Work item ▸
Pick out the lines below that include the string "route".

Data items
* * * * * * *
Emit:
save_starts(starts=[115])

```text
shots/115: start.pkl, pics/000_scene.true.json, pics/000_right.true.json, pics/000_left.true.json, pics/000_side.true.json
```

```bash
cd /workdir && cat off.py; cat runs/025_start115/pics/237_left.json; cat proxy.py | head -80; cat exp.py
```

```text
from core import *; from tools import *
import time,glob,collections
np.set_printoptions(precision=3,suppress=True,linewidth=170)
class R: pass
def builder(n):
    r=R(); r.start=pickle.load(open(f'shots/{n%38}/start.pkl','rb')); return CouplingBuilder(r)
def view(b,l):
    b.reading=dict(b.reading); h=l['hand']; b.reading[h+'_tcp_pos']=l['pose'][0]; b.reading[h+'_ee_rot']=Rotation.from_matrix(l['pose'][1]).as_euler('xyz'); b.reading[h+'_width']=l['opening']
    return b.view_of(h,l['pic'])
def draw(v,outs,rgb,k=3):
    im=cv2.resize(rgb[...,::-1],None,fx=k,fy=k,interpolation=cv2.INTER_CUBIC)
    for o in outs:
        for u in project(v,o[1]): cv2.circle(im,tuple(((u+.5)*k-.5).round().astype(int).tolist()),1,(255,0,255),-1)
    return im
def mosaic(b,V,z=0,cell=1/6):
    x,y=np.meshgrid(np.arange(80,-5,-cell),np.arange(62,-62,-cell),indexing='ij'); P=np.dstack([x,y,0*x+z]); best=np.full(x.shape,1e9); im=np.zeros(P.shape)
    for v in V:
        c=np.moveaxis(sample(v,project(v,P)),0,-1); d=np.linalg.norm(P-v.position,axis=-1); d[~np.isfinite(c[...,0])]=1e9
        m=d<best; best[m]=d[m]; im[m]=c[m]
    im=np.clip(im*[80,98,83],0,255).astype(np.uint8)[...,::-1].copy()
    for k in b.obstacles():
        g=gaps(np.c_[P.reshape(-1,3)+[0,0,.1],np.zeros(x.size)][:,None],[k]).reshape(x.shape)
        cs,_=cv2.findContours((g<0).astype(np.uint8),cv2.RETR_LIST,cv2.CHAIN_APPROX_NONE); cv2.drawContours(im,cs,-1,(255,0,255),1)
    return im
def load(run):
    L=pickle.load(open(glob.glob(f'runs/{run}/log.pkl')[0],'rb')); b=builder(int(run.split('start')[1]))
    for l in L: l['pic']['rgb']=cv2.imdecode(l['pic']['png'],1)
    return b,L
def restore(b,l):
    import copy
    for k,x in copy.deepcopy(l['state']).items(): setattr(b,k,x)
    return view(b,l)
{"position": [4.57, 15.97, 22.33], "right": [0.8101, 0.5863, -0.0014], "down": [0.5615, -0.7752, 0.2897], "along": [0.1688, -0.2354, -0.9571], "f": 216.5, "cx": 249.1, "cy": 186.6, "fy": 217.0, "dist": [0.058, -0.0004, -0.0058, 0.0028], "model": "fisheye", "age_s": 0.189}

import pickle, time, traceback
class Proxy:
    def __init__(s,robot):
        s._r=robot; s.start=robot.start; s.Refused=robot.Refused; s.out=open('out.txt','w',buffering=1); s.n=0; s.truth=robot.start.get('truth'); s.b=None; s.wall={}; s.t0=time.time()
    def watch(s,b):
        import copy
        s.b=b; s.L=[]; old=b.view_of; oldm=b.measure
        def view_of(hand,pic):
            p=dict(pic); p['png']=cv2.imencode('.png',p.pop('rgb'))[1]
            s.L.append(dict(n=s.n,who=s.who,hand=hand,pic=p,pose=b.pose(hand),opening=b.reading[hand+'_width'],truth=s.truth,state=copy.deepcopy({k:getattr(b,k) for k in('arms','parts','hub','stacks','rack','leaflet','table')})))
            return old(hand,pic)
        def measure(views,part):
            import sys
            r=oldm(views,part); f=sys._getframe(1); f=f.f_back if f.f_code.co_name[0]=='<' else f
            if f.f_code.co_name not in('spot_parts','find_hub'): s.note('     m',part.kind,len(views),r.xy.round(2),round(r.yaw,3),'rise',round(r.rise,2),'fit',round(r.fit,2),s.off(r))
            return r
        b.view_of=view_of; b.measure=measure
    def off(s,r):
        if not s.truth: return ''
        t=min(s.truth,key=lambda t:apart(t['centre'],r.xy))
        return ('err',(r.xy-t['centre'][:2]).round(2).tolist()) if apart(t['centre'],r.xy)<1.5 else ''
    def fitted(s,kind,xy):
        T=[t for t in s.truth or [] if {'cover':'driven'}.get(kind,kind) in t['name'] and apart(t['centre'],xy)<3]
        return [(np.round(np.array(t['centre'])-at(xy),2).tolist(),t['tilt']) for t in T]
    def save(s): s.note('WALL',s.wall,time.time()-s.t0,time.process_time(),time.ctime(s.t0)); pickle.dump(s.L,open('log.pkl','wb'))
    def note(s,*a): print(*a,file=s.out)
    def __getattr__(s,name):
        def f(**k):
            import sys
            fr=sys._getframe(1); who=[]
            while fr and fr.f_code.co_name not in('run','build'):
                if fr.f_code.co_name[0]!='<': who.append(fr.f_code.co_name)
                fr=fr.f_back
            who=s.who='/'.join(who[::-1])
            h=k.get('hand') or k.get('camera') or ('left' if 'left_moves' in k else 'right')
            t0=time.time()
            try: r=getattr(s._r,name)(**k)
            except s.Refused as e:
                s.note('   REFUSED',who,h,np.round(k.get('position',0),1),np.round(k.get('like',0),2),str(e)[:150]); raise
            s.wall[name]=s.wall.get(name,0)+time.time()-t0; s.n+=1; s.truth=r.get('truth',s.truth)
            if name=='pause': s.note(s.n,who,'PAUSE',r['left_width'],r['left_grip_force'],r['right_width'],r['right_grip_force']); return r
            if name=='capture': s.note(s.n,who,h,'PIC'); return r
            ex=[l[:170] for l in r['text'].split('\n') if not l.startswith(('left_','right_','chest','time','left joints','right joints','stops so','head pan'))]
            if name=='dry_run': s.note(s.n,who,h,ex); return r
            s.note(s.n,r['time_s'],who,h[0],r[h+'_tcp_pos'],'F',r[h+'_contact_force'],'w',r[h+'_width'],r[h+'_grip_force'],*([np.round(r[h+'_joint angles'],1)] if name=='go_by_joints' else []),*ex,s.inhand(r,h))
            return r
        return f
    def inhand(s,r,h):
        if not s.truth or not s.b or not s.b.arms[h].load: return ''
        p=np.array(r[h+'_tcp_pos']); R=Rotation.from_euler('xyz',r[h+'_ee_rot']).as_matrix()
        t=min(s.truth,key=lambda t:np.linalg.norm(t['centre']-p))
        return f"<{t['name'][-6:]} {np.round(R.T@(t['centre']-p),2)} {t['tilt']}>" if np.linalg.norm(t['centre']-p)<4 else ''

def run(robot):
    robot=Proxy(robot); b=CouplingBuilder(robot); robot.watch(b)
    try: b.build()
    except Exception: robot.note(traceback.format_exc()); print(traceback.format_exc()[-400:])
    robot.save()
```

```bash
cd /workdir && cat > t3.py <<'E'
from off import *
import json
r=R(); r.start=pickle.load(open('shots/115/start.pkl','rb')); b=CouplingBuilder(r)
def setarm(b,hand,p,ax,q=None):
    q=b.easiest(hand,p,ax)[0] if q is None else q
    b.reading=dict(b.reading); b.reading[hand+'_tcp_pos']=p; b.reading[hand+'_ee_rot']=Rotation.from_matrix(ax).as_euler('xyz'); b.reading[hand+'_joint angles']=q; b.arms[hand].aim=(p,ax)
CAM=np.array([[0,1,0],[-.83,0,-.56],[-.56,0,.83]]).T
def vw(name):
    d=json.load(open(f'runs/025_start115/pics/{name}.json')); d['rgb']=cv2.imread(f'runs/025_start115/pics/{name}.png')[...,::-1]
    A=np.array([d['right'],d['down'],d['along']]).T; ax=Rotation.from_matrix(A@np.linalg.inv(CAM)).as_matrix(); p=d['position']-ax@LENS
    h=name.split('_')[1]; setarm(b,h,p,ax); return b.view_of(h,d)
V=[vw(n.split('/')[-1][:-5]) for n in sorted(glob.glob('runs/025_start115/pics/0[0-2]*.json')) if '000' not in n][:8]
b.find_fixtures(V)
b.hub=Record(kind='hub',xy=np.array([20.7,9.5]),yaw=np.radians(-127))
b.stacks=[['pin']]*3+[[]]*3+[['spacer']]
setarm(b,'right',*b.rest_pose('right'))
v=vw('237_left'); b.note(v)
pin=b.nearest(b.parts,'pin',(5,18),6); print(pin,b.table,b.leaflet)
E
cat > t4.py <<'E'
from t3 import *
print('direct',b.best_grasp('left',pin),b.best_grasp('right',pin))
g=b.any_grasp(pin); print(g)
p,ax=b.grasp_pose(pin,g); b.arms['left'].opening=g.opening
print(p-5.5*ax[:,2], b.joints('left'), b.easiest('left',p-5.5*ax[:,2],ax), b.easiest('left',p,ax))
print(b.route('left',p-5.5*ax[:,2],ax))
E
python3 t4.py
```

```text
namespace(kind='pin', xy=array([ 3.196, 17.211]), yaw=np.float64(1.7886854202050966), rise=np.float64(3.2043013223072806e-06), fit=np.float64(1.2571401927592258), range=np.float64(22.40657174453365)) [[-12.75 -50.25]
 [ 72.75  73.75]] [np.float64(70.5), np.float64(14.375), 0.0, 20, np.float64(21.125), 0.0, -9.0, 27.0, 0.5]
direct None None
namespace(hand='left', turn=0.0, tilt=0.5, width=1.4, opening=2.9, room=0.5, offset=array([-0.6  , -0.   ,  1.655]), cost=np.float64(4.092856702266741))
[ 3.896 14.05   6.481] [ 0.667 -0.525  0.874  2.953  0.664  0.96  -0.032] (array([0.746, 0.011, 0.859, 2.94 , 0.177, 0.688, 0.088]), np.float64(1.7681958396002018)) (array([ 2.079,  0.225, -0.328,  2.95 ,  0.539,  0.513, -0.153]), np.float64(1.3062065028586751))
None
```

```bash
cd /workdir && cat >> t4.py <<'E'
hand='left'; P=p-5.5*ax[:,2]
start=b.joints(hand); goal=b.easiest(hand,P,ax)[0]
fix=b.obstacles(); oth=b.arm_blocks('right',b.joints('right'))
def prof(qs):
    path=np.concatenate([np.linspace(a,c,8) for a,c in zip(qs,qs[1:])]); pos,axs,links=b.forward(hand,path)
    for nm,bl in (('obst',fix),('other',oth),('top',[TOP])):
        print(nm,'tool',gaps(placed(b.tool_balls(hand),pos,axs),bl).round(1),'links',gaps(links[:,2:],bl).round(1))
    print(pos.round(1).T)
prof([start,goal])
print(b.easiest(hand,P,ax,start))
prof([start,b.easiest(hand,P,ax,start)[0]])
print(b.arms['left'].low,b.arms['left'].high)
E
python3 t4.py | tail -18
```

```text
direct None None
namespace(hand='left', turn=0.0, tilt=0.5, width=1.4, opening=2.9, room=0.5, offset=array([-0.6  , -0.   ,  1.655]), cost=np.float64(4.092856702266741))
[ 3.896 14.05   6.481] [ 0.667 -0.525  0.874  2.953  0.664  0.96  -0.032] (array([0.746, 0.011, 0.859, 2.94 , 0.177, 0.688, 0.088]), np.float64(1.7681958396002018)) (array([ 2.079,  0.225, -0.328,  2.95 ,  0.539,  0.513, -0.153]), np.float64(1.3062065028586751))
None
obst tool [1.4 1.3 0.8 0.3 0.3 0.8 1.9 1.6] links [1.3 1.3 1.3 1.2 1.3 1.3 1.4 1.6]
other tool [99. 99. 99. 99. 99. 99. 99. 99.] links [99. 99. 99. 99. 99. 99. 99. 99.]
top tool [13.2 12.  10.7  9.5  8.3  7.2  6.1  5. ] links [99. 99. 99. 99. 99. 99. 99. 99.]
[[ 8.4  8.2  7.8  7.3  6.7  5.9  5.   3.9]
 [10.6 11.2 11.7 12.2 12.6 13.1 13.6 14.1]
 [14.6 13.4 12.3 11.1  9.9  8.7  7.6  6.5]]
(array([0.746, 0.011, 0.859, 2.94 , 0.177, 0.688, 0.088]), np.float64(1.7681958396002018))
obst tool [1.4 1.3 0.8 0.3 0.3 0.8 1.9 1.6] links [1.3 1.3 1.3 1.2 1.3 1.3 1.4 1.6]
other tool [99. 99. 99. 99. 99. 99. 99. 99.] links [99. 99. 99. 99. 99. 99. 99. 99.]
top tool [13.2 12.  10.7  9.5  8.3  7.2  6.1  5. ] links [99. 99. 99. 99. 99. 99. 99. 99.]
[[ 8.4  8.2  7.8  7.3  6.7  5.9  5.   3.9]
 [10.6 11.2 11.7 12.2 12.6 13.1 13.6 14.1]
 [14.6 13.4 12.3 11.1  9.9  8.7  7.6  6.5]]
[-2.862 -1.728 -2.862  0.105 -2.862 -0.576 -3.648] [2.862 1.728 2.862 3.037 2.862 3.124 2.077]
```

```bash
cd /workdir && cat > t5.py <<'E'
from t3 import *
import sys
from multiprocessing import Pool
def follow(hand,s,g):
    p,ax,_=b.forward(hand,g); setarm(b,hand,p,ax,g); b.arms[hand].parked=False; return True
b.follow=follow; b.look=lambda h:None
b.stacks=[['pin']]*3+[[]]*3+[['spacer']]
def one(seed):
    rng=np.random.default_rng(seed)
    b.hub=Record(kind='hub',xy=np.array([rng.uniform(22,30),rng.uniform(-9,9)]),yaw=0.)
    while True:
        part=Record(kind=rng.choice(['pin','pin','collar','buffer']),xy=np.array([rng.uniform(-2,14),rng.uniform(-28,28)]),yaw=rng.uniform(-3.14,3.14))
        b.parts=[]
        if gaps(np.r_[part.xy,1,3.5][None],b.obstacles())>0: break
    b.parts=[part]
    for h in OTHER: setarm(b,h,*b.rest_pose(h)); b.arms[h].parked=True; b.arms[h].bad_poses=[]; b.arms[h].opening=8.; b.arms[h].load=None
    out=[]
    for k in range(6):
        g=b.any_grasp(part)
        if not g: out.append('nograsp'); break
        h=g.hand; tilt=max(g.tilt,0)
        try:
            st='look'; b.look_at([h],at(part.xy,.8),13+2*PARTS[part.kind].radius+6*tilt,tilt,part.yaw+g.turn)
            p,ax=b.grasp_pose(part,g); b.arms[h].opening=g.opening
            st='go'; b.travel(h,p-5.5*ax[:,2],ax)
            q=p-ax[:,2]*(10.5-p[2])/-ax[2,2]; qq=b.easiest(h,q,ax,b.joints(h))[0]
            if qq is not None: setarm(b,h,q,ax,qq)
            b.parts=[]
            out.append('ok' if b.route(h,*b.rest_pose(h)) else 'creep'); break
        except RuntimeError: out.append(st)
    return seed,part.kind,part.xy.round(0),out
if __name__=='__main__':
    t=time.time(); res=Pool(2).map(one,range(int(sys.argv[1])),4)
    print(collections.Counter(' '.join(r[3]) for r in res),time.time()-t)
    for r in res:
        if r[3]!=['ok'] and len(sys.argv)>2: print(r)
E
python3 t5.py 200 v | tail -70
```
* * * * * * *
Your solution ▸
print(b.route('left',p-5.5*ax[:,2],ax))
            out.append('ok' if b.route(h,*b.rest_pose(h)) else 'creep'); break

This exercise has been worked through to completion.